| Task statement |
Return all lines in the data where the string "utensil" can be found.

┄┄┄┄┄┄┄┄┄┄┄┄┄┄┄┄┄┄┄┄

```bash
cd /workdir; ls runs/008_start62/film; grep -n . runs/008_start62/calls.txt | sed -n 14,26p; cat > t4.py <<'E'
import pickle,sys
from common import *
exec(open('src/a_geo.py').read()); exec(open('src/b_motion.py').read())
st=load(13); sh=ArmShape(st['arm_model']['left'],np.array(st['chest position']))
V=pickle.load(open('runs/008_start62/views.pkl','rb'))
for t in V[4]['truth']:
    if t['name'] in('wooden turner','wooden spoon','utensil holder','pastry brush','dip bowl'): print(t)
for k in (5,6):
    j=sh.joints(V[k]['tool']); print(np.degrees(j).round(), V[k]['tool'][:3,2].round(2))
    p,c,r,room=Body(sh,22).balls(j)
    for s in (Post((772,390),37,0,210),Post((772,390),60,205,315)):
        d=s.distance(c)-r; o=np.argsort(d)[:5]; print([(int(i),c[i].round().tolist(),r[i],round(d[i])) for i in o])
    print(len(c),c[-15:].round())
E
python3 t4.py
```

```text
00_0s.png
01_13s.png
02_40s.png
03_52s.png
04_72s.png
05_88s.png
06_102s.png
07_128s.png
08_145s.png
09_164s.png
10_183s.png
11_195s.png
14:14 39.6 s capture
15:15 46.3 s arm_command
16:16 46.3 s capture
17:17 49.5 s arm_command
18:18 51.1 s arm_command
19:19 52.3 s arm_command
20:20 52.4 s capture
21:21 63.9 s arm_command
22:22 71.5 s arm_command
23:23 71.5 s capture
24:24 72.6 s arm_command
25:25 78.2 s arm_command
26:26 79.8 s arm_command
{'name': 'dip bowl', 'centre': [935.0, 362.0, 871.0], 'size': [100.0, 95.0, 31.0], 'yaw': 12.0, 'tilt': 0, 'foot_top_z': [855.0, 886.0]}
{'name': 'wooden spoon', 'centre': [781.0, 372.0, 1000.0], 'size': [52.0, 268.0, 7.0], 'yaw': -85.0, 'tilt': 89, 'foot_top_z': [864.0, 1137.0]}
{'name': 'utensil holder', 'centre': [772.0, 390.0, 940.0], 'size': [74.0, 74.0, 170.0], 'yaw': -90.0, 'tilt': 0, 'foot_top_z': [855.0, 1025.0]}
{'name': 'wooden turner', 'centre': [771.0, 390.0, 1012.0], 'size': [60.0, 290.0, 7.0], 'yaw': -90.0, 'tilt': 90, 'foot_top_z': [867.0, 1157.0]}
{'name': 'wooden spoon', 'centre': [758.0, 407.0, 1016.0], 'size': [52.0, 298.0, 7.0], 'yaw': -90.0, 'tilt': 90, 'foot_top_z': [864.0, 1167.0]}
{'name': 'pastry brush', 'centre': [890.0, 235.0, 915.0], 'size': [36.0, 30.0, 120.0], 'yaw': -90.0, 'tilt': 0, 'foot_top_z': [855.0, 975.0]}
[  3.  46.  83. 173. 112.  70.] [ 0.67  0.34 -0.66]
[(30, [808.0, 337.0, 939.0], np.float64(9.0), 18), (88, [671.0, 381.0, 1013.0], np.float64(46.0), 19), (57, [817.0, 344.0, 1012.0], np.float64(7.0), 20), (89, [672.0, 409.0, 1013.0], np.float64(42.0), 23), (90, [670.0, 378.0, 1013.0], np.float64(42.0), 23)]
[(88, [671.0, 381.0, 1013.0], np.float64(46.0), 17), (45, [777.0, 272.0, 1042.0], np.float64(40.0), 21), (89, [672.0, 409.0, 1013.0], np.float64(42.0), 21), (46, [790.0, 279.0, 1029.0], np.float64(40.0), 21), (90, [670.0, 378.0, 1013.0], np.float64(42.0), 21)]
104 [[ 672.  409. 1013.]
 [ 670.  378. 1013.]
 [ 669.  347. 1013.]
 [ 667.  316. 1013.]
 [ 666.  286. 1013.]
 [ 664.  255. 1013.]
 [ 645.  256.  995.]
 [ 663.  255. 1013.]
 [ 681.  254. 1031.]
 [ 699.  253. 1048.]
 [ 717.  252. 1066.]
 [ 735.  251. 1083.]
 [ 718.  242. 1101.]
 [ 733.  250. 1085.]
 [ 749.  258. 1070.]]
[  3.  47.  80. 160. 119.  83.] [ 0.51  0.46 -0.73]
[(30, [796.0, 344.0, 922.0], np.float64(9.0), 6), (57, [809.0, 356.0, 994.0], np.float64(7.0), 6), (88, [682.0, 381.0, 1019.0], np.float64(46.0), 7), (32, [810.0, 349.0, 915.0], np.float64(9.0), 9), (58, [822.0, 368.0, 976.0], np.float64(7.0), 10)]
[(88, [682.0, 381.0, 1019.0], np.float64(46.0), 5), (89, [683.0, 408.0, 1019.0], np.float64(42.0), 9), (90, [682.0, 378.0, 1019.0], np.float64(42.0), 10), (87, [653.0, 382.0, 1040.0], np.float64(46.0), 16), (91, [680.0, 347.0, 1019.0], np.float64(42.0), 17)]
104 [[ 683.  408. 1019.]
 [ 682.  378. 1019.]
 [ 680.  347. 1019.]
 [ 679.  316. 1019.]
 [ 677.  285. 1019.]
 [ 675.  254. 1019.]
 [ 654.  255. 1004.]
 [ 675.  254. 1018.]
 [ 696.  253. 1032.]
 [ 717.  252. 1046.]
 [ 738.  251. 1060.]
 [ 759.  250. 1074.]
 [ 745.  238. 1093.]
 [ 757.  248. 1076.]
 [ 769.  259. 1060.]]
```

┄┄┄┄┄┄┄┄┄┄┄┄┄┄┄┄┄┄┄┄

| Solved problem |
    if t['name'] in('wooden turner','wooden spoon','utensil holder','pastry brush','dip bowl'): print(t)
{'name': 'utensil holder', 'centre': [772.0, 390.0, 940.0], 'size': [74.0, 74.0, 170.0], 'yaw': -90.0, 'tilt': 0, 'foot_top_z': [855.0, 1025.0]}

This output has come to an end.